US 11,833,691 B2
Hybrid robotic motion planning system using machine learning and parametric trajectories
Kathleen Sofia Hajash, San Francisco, CA (US); Brian Harms, San Jose, CA (US); Philipp Schoessler, Scotts Valley, CA (US); and Dane Mason, San Francisco, CA (US)
Assigned to Samsung Electronics Co., Ltd., Suwon si (KR)
Filed by Samsung Electronics Company, Ltd., Suwon si (KR)
Filed on Mar. 30, 2021, as Appl. No. 17/217,806.
Prior Publication US 2022/0314444 A1, Oct. 6, 2022
Int. Cl. B25J 9/16 (2006.01); B25J 13/08 (2006.01)

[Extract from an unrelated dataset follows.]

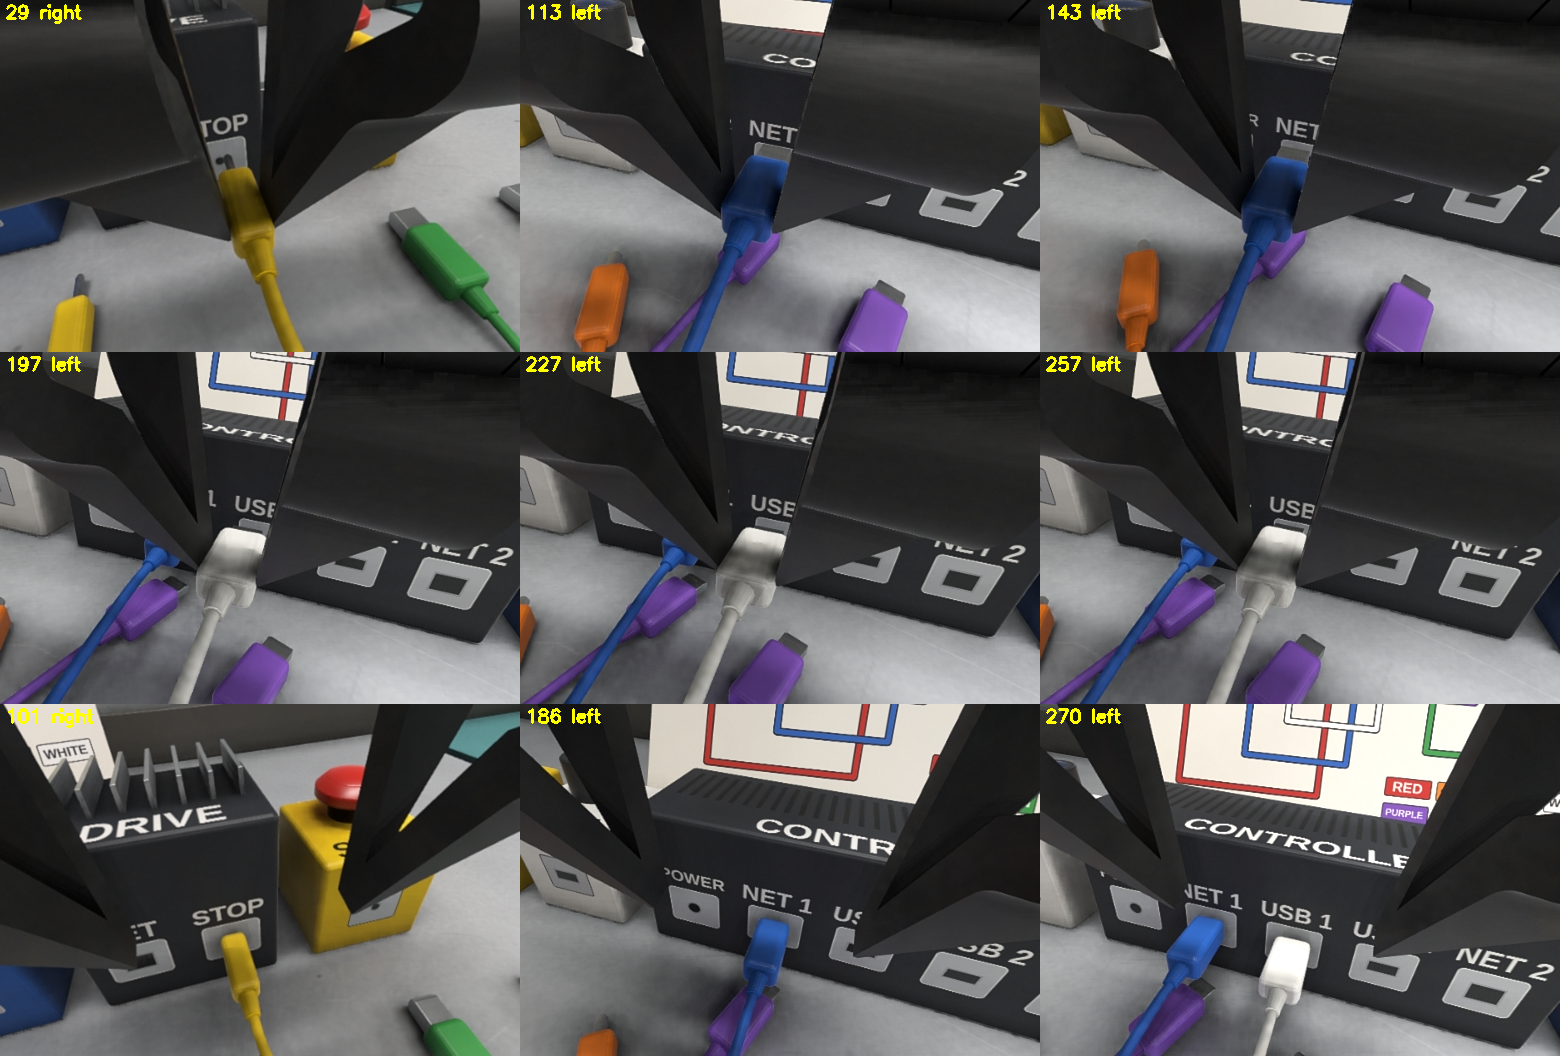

CPC B25J 9/1664 (2013.01) [B25J 9/163 (2013.01); B25J 9/1607 (2013.01); B25J 9/1661 (2013.01); B25J 13/088 (2013.01)] 20 Claims
OG exemplary drawing
 
1. A method comprising, by a robotic system:
accessing, for a task to be executed by the robotic system, a trajectory plan to complete the task, wherein the trajectory plan constrains one or more first degrees of freedom of the robotic system and underconstrains one or more second degrees of freedom of the robotic system;
determining, using a trained machine-learning model for the robotic system and based on information associated with an environment associated with the robotic system, one or more actions that constrain the underconstrained second degrees of freedom of the robotic system without adjusting the constrained one or more first degrees of freedom of the trajectory plan;
determining, based on information associated with the environment, an adjustment to the trajectory plan for at least one of the one or more first degrees of freedom without adjusting the determined one or more actions, wherein one or more pose-based waypoints and one or more joint positions of the robotic system are defined by the adjusted trajectory plan and the one or more actions;
determining, based on the one or more pose-based waypoints, one or more joint-based waypoints for the trajectory plan; and
executing the task based on the one or more joint-based waypoints for the trajectory plan.